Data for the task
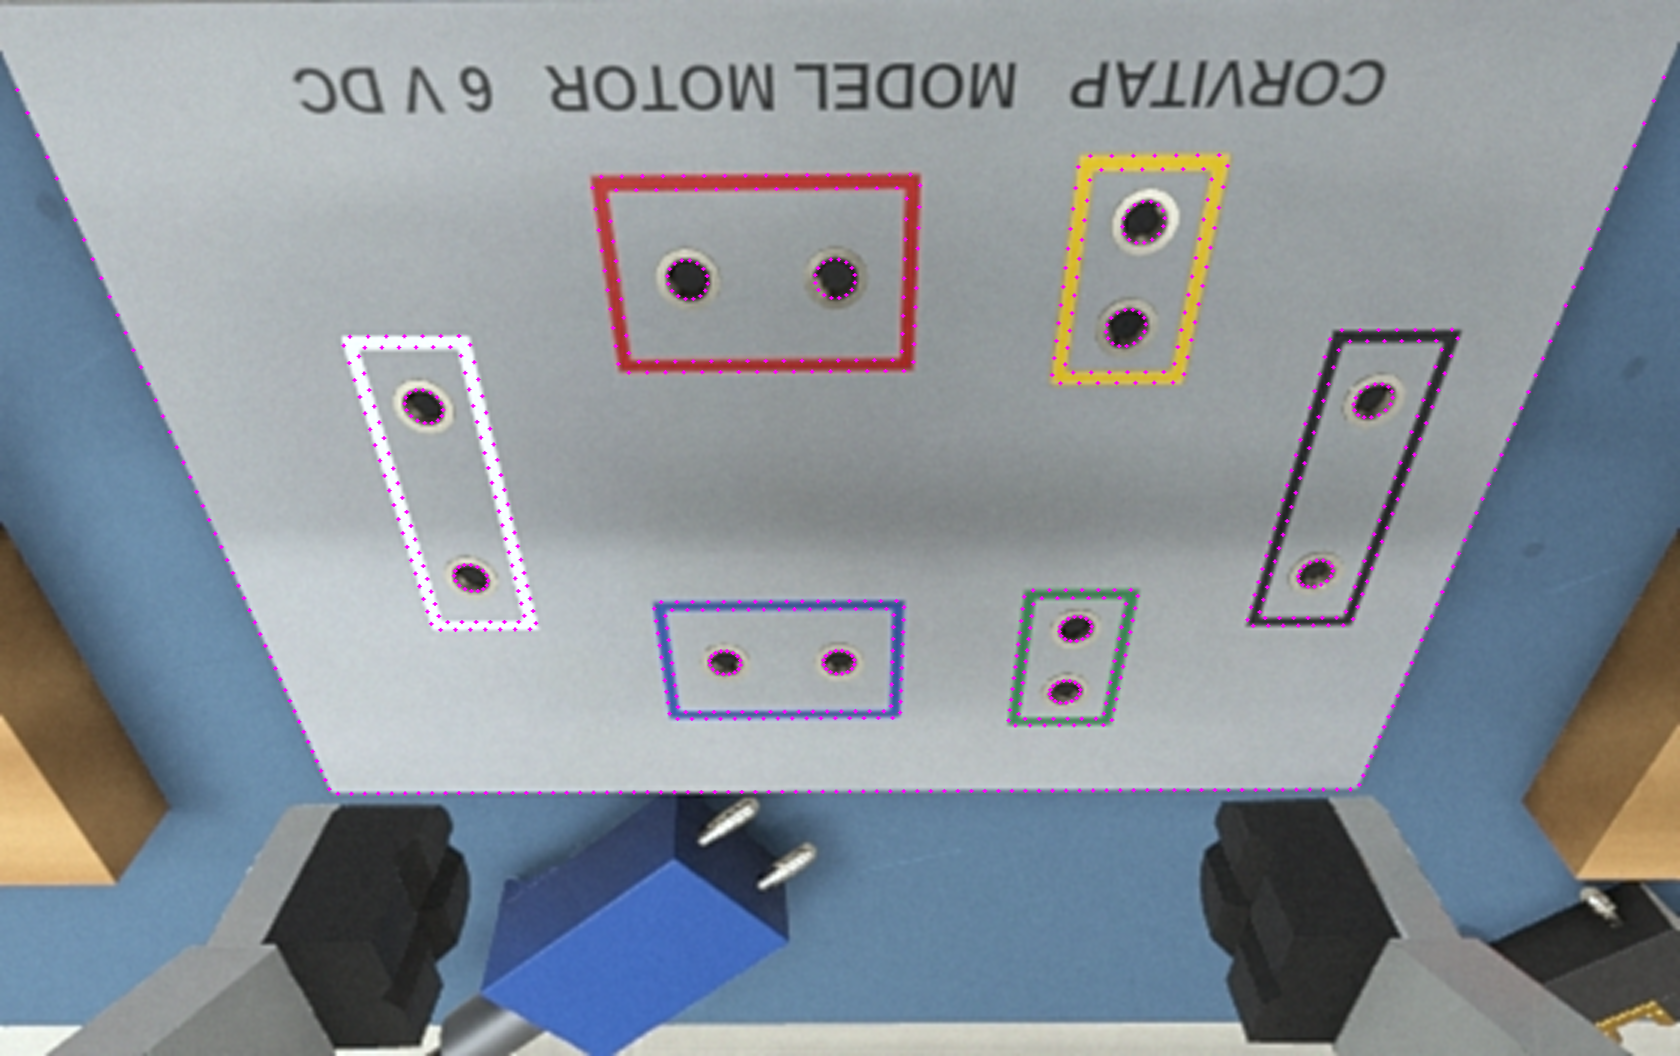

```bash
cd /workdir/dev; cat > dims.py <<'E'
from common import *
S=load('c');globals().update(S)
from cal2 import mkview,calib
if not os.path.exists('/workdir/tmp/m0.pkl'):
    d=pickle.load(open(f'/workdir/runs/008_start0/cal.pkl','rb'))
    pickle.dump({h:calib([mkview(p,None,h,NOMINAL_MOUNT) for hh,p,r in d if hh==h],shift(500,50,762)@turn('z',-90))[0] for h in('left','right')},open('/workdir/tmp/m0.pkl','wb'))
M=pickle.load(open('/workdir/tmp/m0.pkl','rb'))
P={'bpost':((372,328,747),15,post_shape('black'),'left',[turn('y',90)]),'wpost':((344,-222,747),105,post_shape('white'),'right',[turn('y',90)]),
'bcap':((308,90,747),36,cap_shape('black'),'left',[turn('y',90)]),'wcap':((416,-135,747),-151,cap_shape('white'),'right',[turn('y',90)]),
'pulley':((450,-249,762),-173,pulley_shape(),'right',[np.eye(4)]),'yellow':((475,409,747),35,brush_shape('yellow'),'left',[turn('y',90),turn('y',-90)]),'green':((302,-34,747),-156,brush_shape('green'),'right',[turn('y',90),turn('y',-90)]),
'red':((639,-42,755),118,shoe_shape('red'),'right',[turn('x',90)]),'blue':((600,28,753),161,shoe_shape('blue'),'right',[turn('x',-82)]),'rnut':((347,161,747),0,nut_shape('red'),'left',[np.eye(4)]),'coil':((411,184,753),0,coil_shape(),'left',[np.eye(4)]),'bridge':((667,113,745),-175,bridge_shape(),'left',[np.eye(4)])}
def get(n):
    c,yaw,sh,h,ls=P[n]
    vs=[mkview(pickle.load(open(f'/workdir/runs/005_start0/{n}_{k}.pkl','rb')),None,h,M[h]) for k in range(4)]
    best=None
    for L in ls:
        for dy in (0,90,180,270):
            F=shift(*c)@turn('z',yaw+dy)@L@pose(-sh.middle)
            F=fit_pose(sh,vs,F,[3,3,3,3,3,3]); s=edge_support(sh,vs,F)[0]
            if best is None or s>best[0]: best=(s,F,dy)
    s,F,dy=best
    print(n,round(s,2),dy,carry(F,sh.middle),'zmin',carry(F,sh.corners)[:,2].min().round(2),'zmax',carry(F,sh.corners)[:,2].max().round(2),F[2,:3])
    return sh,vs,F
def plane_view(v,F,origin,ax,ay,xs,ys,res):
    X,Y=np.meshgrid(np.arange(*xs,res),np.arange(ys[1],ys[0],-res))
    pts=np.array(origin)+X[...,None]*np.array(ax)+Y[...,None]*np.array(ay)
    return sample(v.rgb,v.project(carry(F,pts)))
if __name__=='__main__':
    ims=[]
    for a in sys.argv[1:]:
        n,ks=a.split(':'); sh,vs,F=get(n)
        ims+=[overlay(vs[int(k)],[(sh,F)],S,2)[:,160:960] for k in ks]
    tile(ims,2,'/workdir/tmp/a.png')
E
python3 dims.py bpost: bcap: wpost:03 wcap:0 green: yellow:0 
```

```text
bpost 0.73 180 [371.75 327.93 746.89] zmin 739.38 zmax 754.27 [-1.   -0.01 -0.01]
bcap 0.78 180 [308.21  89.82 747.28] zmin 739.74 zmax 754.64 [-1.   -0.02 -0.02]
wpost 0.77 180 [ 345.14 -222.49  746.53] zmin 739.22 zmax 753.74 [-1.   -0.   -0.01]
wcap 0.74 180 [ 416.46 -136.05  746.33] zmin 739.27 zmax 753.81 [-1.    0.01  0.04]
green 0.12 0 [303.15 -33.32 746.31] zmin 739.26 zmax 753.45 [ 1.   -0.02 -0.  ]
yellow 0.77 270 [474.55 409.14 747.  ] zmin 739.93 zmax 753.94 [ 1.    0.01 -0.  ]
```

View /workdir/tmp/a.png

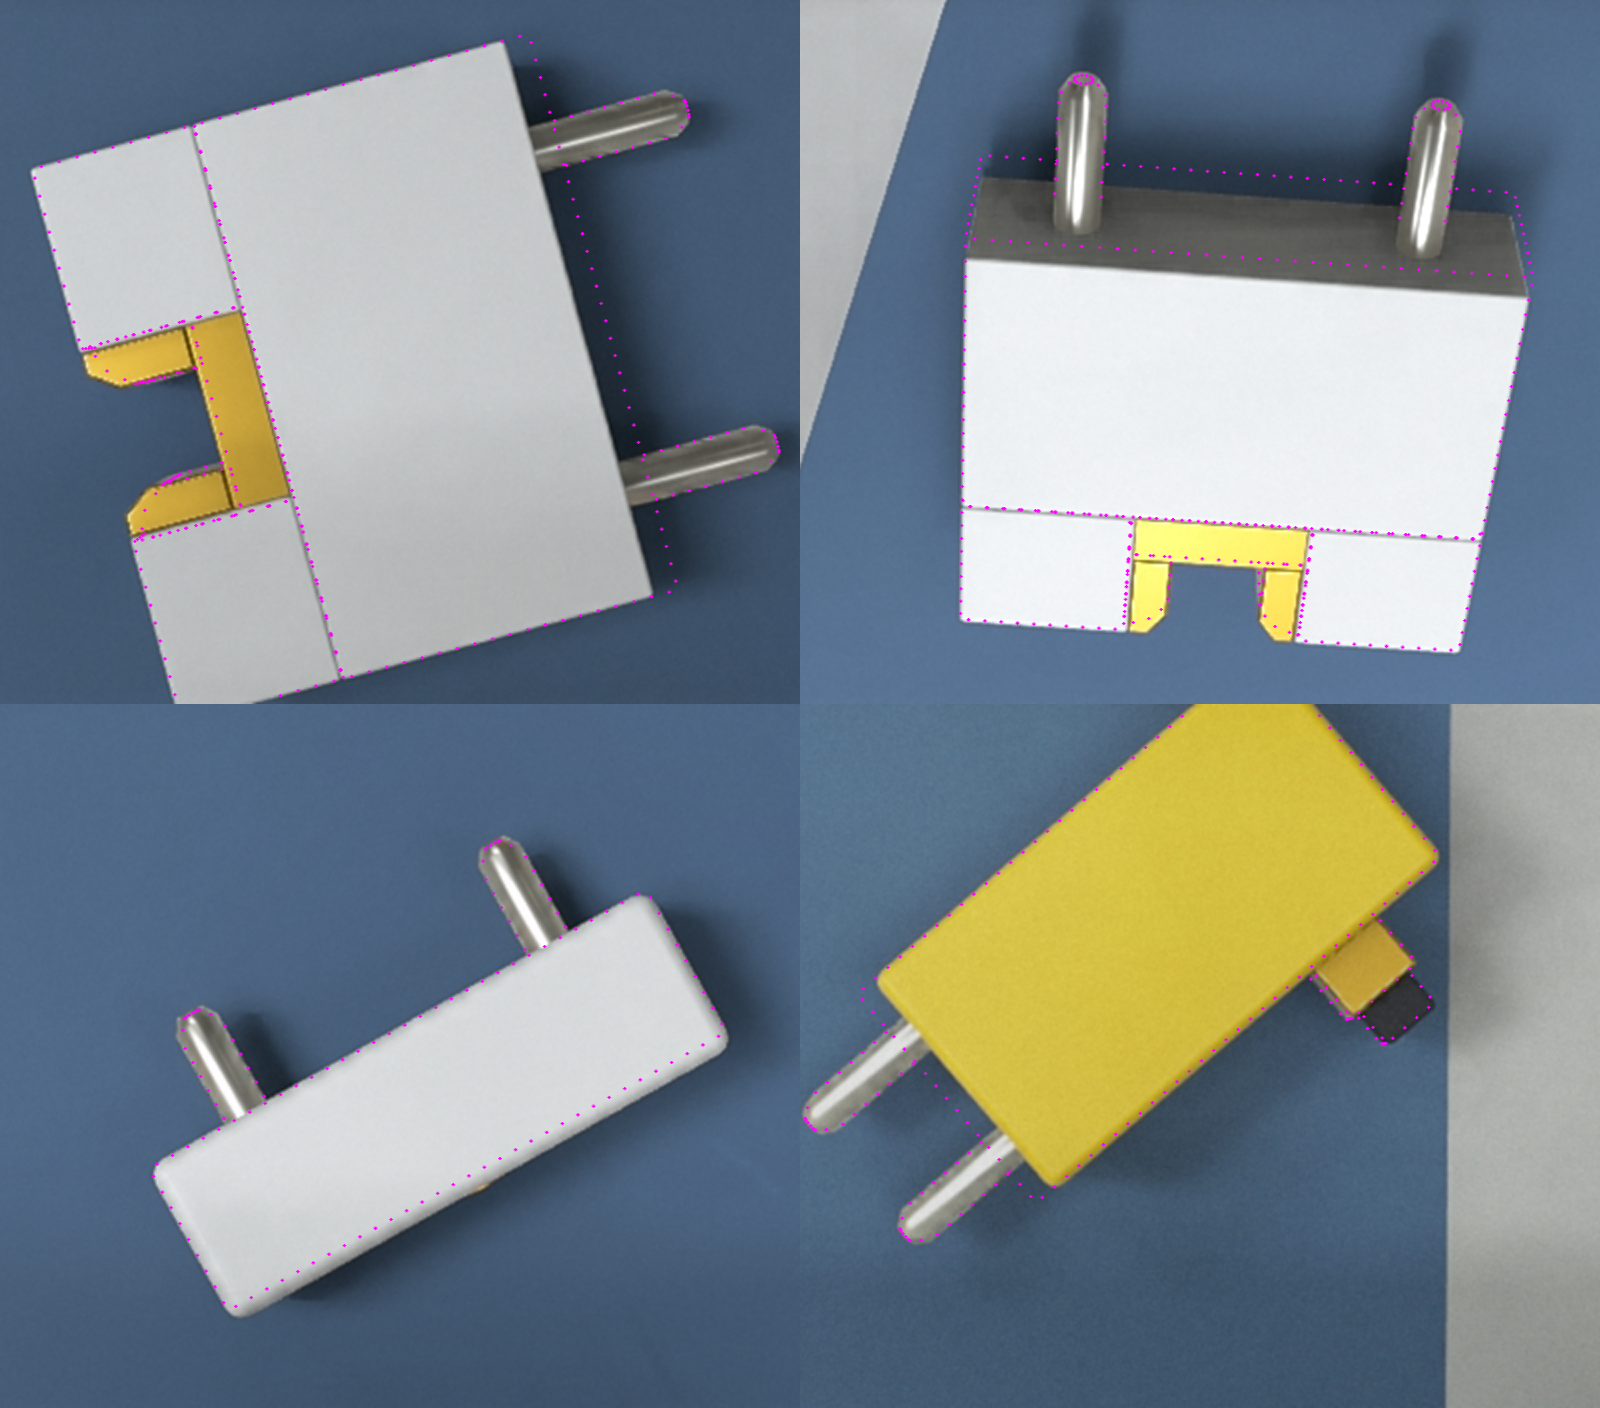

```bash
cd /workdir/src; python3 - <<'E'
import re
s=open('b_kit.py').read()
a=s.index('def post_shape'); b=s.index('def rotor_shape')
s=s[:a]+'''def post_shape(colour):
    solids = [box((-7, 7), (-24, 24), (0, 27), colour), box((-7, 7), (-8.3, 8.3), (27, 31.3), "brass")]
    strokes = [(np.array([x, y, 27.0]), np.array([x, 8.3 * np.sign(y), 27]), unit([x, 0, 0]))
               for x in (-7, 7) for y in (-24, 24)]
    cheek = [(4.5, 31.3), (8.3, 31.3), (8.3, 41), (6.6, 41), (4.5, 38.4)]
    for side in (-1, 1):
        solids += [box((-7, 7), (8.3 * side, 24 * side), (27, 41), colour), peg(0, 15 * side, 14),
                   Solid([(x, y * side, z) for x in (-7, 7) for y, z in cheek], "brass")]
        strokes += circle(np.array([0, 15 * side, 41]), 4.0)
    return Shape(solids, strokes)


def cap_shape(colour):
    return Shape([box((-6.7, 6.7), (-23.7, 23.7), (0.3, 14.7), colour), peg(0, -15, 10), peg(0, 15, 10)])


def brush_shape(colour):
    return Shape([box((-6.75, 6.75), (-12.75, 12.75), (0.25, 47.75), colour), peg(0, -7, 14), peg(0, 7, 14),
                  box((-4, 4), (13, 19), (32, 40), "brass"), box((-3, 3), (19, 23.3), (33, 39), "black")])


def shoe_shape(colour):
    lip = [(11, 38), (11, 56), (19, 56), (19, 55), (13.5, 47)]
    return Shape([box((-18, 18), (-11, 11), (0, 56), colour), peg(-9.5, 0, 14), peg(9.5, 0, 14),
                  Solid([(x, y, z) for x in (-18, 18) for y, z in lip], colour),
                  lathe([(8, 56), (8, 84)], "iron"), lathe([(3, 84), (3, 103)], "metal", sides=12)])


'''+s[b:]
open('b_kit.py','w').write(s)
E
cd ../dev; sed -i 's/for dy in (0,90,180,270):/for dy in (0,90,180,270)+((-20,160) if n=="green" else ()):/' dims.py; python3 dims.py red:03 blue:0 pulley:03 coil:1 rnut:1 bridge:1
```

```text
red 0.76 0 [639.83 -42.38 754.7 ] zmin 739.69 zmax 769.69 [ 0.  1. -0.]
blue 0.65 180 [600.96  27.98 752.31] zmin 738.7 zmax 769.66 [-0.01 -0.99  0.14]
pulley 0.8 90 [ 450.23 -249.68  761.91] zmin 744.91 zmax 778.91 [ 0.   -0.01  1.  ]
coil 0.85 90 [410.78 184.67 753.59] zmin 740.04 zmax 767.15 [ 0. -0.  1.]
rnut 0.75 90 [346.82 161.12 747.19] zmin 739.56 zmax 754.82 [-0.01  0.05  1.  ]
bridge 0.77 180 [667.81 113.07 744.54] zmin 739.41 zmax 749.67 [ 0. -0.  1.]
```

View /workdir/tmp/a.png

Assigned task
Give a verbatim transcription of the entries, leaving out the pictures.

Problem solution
```bash
cd /workdir/dev; cat > dims.py <<'E'
from common import *
S=load('c');globals().update(S)
from cal2 import mkview,calib
if not os.path.exists('/workdir/tmp/m0.pkl'):
    d=pickle.load(open(f'/workdir/runs/008_start0/cal.pkl','rb'))
    pickle.dump({h:calib([mkview(p,None,h,NOMINAL_MOUNT) for hh,p,r in d if hh==h],shift(500,50,762)@turn('z',-90))[0] for h in('left','right')},open('/workdir/tmp/m0.pkl','wb'))
M=pickle.load(open('/workdir/tmp/m0.pkl','rb'))
P={'bpost':((372,328,747),15,post_shape('black'),'left',[turn('y',90)]),'wpost':((344,-222,747),105,post_shape('white'),'right',[turn('y',90)]),
'bcap':((308,90,747),36,cap_shape('black'),'left',[turn('y',90)]),'wcap':((416,-135,747),-151,cap_shape('white'),'right',[turn('y',90)]),
'pulley':((450,-249,762),-173,pulley_shape(),'right',[np.eye(4)]),'yellow':((475,409,747),35,brush_shape('yellow'),'left',[turn('y',90),turn('y',-90)]),'green':((302,-34,747),-156,brush_shape('green'),'right',[turn('y',90),turn('y',-90)]),
'red':((639,-42,755),118,shoe_shape('red'),'right',[turn('x',90)]),'blue':((600,28,753),161,shoe_shape('blue'),'right',[turn('x',-82)]),'rnut':((347,161,747),0,nut_shape('red'),'left',[np.eye(4)]),'coil':((411,184,753),0,coil_shape(),'left',[np.eye(4)]),'bridge':((667,113,745),-175,bridge_shape(),'left',[np.eye(4)])}
def get(n):
    c,yaw,sh,h,ls=P[n]
    vs=[mkview(pickle.load(open(f'/workdir/runs/005_start0/{n}_{k}.pkl','rb')),None,h,M[h]) for k in range(4)]
    best=None
    for L in ls:
        for dy in (0,90,180,270):
            F=shift(*c)@turn('z',yaw+dy)@L@pose(-sh.middle)
            F=fit_pose(sh,vs,F,[3,3,3,3,3,3]); s=edge_support(sh,vs,F)[0]
            if best is None or s>best[0]: best=(s,F,dy)
    s,F,dy=best
    print(n,round(s,2),dy,carry(F,sh.middle),'zmin',carry(F,sh.corners)[:,2].min().round(2),'zmax',carry(F,sh.corners)[:,2].max().round(2),F[2,:3])
    return sh,vs,F
def plane_view(v,F,origin,ax,ay,xs,ys,res):
    X,Y=np.meshgrid(np.arange(*xs,res),np.arange(ys[1],ys[0],-res))
    pts=np.array(origin)+X[...,None]*np.array(ax)+Y[...,None]*np.array(ay)
    return sample(v.rgb,v.project(carry(F,pts)))
if __name__=='__main__':
    ims=[]
    for a in sys.argv[1:]:
        n,ks=a.split(':'); sh,vs,F=get(n)
        ims+=[overlay(vs[int(k)],[(sh,F)],S,2)[:,160:960] for k in ks]
    tile(ims,2,'/workdir/tmp/a.png')
E
python3 dims.py bpost: bcap: wpost:03 wcap:0 green: yellow:0 
```

```text
bpost 0.73 180 [371.75 327.93 746.89] zmin 739.38 zmax 754.27 [-1.   -0.01 -0.01]
bcap 0.78 180 [308.21  89.82 747.28] zmin 739.74 zmax 754.64 [-1.   -0.02 -0.02]
wpost 0.77 180 [ 345.14 -222.49  746.53] zmin 739.22 zmax 753.74 [-1.   -0.   -0.01]
wcap 0.74 180 [ 416.46 -136.05  746.33] zmin 739.27 zmax 753.81 [-1.    0.01  0.04]
green 0.12 0 [303.15 -33.32 746.31] zmin 739.26 zmax 753.45 [ 1.   -0.02 -0.  ]
yellow 0.77 270 [474.55 409.14 747.  ] zmin 739.93 zmax 753.94 [ 1.    0.01 -0.  ]
```

View /workdir/tmp/a.png


```bash
cd /workdir/src; python3 - <<'E'
import re
s=open('b_kit.py').read()
a=s.index('def post_shape'); b=s.index('def rotor_shape')
s=s[:a]+'''def post_shape(colour):
    solids = [box((-7, 7), (-24, 24), (0, 27), colour), box((-7, 7), (-8.3, 8.3), (27, 31.3), "brass")]
    strokes = [(np.array([x, y, 27.0]), np.array([x, 8.3 * np.sign(y), 27]), unit([x, 0, 0]))
               for x in (-7, 7) for y in (-24, 24)]
    cheek = [(4.5, 31.3), (8.3, 31.3), (8.3, 41), (6.6, 41), (4.5, 38.4)]
    for side in (-1, 1):
        solids += [box((-7, 7), (8.3 * side, 24 * side), (27, 41), colour), peg(0, 15 * side, 14),
                   Solid([(x, y * side, z) for x in (-7, 7) for y, z in cheek], "brass")]
        strokes += circle(np.array([0, 15 * side, 41]), 4.0)
    return Shape(solids, strokes)


def cap_shape(colour):
    return Shape([box((-6.7, 6.7), (-23.7, 23.7), (0.3, 14.7), colour), peg(0, -15, 10), peg(0, 15, 10)])


def brush_shape(colour):
    return Shape([box((-6.75, 6.75), (-12.75, 12.75), (0.25, 47.75), colour), peg(0, -7, 14), peg(0, 7, 14),
                  box((-4, 4), (13, 19), (32, 40), "brass"), box((-3, 3), (19, 23.3), (33, 39), "black")])


def shoe_shape(colour):
    lip = [(11, 38), (11, 56), (19, 56), (19, 55), (13.5, 47)]
    return Shape([box((-18, 18), (-11, 11), (0, 56), colour), peg(-9.5, 0, 14), peg(9.5, 0, 14),
                  Solid([(x, y, z) for x in (-18, 18) for y, z in lip], colour),
                  lathe([(8, 56), (8, 84)], "iron"), lathe([(3, 84), (3, 103)], "metal", sides=12)])


'''+s[b:]
open('b_kit.py','w').write(s)
E
cd ../dev; sed -i 's/for dy in (0,90,180,270):/for dy in (0,90,180,270)+((-20,160) if n=="green" else ()):/' dims.py; python3 dims.py red:03 blue:0 pulley:03 coil:1 rnut:1 bridge:1
```

```text
red 0.76 0 [639.83 -42.38 754.7 ] zmin 739.69 zmax 769.69 [ 0.  1. -0.]
blue 0.65 180 [600.96  27.98 752.31] zmin 738.7 zmax 769.66 [-0.01 -0.99  0.14]
pulley 0.8 90 [ 450.23 -249.68  761.91] zmin 744.91 zmax 778.91 [ 0.   -0.01  1.  ]
coil 0.85 90 [410.78 184.67 753.59] zmin 740.04 zmax 767.15 [ 0. -0.  1.]
rnut 0.75 90 [346.82 161.12 747.19] zmin 739.56 zmax 754.82 [-0.01  0.05  1.  ]
bridge 0.77 180 [667.81 113.07 744.54] zmin 739.41 zmax 749.67 [ 0. -0.  1.]
```

View /workdir/tmp/a.png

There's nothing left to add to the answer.